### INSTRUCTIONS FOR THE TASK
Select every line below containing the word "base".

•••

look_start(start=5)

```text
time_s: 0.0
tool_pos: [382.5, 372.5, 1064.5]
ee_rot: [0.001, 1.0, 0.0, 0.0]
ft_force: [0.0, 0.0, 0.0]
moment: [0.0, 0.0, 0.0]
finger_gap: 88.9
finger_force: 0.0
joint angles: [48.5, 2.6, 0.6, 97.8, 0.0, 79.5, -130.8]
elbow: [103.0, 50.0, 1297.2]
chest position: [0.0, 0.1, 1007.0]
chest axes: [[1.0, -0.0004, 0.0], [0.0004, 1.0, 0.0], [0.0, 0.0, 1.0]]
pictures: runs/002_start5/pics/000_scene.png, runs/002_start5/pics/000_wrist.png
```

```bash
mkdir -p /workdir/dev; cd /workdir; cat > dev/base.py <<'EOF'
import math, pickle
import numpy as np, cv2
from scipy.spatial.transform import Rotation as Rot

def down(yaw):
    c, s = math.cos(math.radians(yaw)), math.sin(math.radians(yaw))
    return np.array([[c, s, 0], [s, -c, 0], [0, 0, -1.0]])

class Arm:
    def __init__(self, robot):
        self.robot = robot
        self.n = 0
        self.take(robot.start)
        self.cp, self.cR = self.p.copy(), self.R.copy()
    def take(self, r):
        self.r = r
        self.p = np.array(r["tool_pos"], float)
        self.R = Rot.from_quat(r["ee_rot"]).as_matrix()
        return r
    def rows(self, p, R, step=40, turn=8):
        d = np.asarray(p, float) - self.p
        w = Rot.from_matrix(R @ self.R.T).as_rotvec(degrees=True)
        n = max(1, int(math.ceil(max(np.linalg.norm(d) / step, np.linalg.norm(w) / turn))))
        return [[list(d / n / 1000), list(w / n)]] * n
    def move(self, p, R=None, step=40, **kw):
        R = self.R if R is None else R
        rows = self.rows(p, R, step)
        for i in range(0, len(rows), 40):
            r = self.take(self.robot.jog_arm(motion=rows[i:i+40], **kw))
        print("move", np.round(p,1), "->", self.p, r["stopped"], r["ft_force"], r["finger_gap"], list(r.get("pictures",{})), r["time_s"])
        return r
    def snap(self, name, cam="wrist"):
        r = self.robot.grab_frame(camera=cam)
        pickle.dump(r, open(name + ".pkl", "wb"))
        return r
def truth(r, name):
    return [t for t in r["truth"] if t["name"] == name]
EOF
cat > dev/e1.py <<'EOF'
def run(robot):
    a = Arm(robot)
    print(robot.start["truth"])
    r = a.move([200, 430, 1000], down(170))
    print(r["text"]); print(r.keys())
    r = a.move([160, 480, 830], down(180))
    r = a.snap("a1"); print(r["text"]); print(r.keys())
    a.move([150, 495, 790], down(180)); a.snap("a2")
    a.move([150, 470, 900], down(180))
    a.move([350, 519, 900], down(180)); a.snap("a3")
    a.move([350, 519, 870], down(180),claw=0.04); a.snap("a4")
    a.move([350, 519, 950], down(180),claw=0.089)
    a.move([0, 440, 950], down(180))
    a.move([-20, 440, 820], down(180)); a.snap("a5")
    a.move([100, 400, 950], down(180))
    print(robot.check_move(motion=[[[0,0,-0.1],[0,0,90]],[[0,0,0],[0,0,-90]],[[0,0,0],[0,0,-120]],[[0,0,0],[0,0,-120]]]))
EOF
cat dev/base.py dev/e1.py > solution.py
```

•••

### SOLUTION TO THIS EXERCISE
mkdir -p /workdir/dev; cd /workdir; cat > dev/base.py <<'EOF'
cat dev/base.py dev/e1.py > solution.py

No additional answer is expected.